No treaty of commerce exists between the German Empire and Russia.

[Inclosure 3 in No. 135..]

the case of mr. lewisohn

Mr. Leon Lewisohn, a native of Hamburg, but a naturalized Englishman, carries on business as a merchant in London. In August, 1880, having occasion to visit Russia for the purposes of his trade, he provided himself with a passport, signed by Lord Granville and fortified with the visa of the Russian consul in London. He proceeded to the fair at Nijni Novgorod, and, after a stay of three weeks, went on to St. Petersburg, where he took up his residence at one of the principal hotels. On sending his passport to the proper department (bureau des étrangers) for examination, he was required to appear personally there, for the reason, as he states, that his name appeared to indicate a Hebrew origin. He duly attended, and was taken before the chief of the department, who merely asked him: “Are you a Jew?” On receiving a reply in the affirmative, the Russian functionary informed Mr. Lewisohn that he could not be permitted to remain in St. Petersburg, but must leave for the frontier within twenty-four hours. An order was indorsed on his passport to the effect that “the bearer of this passport, the British subject Leon Lewisohn, a Jew, is forbidden to stay in St. Petersburg,” and instructions in conformity with the order were given to the police. Mr. Lewisohn applied for assistance to the English embassy, but appears to have seen no one in authority. He did not obtain the help he sought, and he left the Russian capital the next day (September 23). Mr. Lewisohn states that he suffered pecuniary loss from the expulsion.

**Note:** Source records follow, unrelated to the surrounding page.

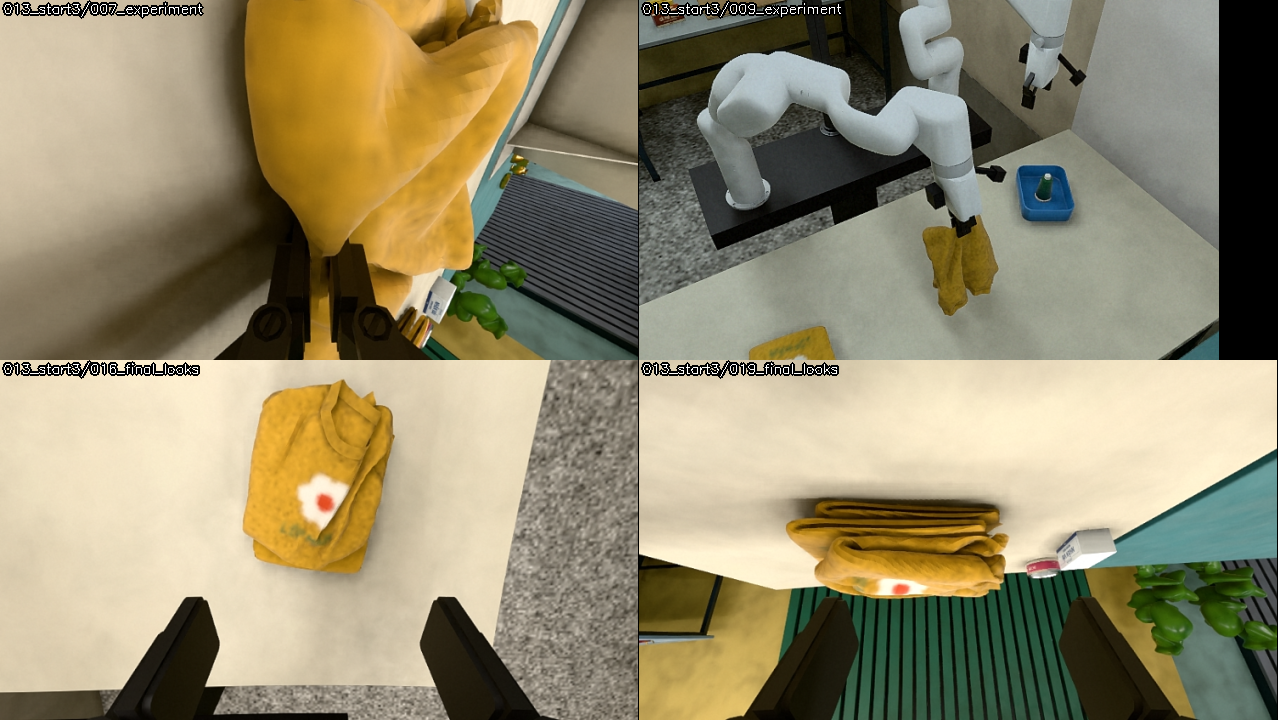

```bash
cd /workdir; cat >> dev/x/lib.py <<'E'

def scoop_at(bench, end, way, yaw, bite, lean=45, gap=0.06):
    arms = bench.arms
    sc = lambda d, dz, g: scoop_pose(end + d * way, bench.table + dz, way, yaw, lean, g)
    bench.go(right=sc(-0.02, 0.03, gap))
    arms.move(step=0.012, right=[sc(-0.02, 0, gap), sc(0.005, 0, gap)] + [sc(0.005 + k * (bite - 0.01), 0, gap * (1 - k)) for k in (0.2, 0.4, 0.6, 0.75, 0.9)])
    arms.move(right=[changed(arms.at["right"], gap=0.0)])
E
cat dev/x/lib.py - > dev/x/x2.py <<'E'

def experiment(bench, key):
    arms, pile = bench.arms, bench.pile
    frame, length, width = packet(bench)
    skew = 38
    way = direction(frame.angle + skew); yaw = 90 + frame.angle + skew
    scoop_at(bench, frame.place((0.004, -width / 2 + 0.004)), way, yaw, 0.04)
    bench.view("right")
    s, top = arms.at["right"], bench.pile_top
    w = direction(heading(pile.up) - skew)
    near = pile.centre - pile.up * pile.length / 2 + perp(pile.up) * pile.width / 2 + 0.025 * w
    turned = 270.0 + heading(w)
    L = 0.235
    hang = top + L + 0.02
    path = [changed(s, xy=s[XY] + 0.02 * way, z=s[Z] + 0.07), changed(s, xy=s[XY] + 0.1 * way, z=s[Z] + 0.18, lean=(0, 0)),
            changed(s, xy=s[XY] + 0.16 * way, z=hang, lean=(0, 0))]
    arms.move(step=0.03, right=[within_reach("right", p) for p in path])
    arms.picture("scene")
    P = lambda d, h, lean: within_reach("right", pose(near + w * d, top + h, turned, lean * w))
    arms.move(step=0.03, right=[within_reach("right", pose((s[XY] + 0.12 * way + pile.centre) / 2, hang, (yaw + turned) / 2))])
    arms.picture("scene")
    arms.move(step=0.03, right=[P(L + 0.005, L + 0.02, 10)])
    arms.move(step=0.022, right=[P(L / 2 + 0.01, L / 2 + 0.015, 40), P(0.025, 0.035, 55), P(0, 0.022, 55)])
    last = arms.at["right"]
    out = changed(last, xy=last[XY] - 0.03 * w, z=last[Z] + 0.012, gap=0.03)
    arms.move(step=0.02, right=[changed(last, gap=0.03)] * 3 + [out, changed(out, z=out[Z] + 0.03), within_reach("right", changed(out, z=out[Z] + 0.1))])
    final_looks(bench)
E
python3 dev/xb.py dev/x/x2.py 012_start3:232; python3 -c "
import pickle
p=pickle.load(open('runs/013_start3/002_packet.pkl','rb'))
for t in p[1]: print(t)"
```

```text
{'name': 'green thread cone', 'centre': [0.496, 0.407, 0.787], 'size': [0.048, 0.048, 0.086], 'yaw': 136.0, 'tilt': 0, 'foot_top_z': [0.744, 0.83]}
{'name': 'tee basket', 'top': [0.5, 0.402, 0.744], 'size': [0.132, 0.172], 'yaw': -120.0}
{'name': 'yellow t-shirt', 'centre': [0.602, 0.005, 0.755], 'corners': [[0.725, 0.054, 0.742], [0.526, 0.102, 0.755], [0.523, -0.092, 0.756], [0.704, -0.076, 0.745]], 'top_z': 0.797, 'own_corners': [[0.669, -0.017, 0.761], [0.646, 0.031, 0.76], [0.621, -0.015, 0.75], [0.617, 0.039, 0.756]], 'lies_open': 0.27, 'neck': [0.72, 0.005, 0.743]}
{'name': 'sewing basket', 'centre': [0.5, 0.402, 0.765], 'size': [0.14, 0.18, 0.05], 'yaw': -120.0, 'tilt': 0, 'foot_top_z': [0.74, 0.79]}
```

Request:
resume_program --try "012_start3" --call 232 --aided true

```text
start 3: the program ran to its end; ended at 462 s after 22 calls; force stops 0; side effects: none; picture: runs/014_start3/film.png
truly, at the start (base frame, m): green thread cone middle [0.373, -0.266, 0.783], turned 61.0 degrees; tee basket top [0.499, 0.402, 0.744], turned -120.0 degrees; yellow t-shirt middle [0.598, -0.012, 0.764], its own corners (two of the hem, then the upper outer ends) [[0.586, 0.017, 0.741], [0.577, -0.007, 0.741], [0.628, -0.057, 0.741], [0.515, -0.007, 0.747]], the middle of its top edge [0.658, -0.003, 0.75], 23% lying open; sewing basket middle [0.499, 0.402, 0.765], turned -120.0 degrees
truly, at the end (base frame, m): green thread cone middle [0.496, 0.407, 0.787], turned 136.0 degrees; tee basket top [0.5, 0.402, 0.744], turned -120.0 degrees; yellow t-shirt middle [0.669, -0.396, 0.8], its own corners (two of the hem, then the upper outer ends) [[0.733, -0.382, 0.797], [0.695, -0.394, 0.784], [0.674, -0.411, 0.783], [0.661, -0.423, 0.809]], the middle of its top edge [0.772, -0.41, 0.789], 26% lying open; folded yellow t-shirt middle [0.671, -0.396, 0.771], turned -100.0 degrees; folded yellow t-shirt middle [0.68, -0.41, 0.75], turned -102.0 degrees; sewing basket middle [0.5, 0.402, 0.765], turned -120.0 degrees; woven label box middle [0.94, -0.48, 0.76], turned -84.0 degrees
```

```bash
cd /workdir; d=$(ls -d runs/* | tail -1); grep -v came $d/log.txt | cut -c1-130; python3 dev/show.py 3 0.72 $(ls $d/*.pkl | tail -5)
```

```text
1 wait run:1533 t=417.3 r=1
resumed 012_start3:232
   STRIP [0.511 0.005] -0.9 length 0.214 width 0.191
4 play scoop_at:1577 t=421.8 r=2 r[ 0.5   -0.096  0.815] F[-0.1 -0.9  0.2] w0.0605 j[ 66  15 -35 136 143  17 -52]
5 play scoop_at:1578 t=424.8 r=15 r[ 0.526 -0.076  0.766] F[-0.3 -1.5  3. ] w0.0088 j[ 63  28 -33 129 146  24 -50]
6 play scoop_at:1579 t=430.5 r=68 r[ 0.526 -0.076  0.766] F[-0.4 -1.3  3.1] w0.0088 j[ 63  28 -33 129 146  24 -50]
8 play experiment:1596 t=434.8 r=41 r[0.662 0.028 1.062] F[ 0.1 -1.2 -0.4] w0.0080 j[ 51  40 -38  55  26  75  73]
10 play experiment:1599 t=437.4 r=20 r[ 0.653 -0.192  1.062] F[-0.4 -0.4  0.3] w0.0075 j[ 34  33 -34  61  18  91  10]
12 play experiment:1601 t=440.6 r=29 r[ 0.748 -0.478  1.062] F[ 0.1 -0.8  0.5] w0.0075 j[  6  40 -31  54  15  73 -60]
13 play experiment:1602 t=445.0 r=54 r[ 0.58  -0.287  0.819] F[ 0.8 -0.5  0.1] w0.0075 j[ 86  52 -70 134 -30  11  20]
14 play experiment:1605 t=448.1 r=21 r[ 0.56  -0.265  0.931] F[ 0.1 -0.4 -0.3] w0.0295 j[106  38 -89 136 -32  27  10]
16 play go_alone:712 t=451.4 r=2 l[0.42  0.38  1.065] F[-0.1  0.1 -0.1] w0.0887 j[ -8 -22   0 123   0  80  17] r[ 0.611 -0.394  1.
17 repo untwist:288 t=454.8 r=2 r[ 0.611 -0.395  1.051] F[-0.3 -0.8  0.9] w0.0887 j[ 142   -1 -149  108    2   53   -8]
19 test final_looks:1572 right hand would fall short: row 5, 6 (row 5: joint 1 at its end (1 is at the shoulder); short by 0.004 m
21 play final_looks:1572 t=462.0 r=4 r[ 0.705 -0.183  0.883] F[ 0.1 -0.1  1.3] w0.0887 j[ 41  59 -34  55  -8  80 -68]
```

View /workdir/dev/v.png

On returning to London, Mr. Lewisohn made a statement of his case to the foreign office. Lord Granville immediately communicated with our ambassador at St. Petersburg, and Sir Julian Pauncefote was instructed to inform Mr. Lewisohn that the notice which he had received to quit Russia appeared to have been in accordance with Russian law. Mr. Lewisohn having further told Lord Granville that his business requirements would in a short time render it again desirable for him to visit Russia, and having asked whether protection would be afforded him for that purpose by her Majesty’s government, Lord Granville requested Lord Dufferin by telegraph to ascertain whether there would be any objection to Mr. Lewisohn’s returning to Russia. A delay of three weeks supervened, and Lord Granville telegraphed again, and learned, in reply, that Lord Dufferin had not yet received any answer from the Russian Government to several inquiries he had made on the subject. Ultimately, after a correspondence extending over four or five months, Mr. Lewisohn received (on April 2, 1881) a letter from the foreign office which informed him of the definite refusal of the Russian Government to permit him to return to St. Petersburg.